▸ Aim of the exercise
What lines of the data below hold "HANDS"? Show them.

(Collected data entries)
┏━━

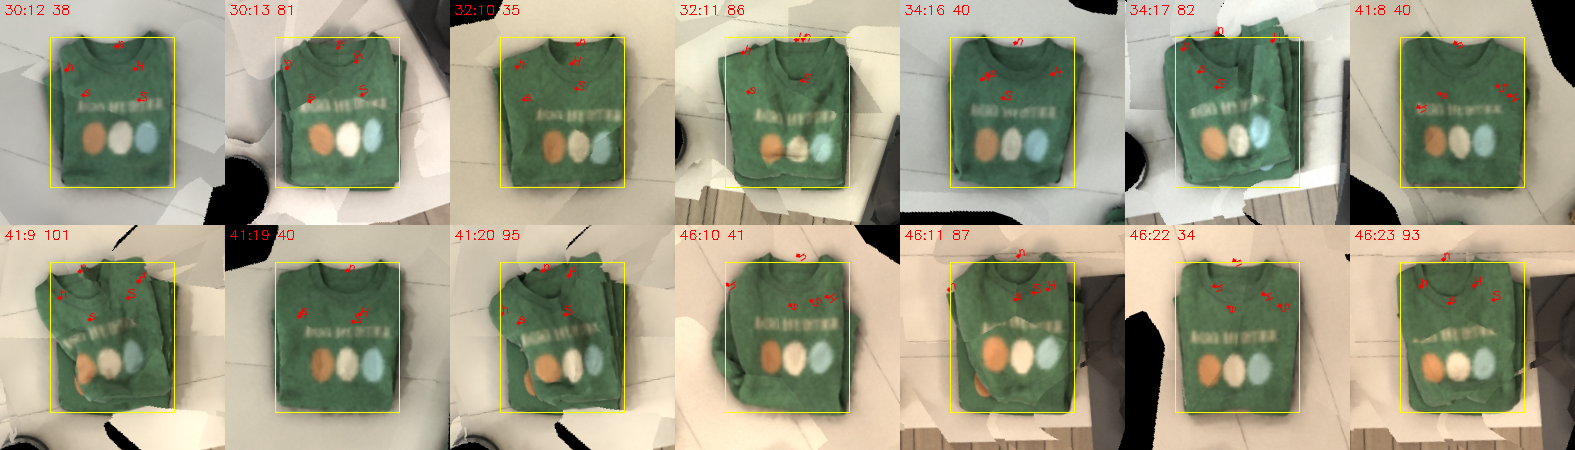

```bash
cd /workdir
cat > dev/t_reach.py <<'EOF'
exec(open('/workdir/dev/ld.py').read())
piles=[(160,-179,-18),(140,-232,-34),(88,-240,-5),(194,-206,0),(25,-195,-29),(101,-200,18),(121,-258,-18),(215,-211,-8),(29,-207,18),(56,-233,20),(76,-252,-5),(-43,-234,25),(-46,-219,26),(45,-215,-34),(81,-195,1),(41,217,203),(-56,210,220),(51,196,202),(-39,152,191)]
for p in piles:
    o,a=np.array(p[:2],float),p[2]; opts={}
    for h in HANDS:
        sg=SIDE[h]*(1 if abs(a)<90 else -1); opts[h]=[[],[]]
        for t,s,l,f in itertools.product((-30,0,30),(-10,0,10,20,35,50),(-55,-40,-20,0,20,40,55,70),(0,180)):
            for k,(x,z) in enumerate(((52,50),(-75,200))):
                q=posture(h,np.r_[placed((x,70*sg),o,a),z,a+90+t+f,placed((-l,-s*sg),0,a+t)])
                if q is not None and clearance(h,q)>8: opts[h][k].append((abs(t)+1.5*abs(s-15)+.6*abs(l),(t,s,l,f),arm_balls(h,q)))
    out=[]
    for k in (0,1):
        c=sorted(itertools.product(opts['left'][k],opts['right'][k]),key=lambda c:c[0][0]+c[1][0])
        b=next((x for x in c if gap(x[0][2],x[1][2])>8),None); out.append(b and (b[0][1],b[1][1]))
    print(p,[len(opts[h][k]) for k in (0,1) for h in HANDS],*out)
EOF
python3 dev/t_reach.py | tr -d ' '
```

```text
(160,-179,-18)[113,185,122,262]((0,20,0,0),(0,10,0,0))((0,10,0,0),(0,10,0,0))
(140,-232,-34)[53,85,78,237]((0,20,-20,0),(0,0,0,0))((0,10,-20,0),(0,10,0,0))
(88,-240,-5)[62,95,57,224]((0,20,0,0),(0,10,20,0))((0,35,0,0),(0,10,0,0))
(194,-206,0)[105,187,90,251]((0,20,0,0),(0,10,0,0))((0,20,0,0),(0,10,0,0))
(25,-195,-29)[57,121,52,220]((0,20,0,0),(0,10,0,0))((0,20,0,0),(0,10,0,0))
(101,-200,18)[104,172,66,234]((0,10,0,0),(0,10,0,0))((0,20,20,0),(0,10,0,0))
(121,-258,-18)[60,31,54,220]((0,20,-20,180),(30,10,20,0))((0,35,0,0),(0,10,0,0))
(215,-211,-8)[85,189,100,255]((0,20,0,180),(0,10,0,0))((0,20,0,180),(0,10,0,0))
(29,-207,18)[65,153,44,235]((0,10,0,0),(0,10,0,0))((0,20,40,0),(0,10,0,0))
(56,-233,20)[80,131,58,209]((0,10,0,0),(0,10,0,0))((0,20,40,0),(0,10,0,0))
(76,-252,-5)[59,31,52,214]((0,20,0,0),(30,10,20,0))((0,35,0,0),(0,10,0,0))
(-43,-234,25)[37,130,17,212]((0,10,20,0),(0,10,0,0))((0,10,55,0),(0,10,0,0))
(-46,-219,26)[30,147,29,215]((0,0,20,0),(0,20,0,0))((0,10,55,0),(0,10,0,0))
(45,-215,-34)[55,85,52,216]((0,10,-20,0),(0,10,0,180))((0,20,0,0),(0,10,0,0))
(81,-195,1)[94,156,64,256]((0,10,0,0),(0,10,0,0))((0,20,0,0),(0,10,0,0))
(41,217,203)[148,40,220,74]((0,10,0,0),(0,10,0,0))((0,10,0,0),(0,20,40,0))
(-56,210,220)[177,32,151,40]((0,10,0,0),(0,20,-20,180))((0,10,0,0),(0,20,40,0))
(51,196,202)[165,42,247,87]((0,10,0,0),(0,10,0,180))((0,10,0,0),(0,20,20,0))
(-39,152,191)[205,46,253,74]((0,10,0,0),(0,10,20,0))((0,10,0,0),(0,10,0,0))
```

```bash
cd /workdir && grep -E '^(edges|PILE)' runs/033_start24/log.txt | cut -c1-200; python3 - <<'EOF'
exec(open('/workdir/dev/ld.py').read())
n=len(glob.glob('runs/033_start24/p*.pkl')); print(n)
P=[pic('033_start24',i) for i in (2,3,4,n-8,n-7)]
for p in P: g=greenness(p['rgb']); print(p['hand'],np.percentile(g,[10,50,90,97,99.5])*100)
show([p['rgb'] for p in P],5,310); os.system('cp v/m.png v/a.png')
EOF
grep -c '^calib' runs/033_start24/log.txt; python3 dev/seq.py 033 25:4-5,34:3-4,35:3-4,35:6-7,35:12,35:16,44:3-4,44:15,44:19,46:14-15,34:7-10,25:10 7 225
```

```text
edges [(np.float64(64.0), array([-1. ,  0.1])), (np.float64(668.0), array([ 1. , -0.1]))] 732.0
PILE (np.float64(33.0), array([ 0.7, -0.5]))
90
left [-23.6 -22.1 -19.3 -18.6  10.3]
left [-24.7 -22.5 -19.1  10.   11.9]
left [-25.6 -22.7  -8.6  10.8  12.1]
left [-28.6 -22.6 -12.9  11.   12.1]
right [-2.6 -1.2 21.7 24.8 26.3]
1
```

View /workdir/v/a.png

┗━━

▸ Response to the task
    for h in HANDS:
    print(p,[len(opts[h][k]) for k in (0,1) for h in HANDS],*out)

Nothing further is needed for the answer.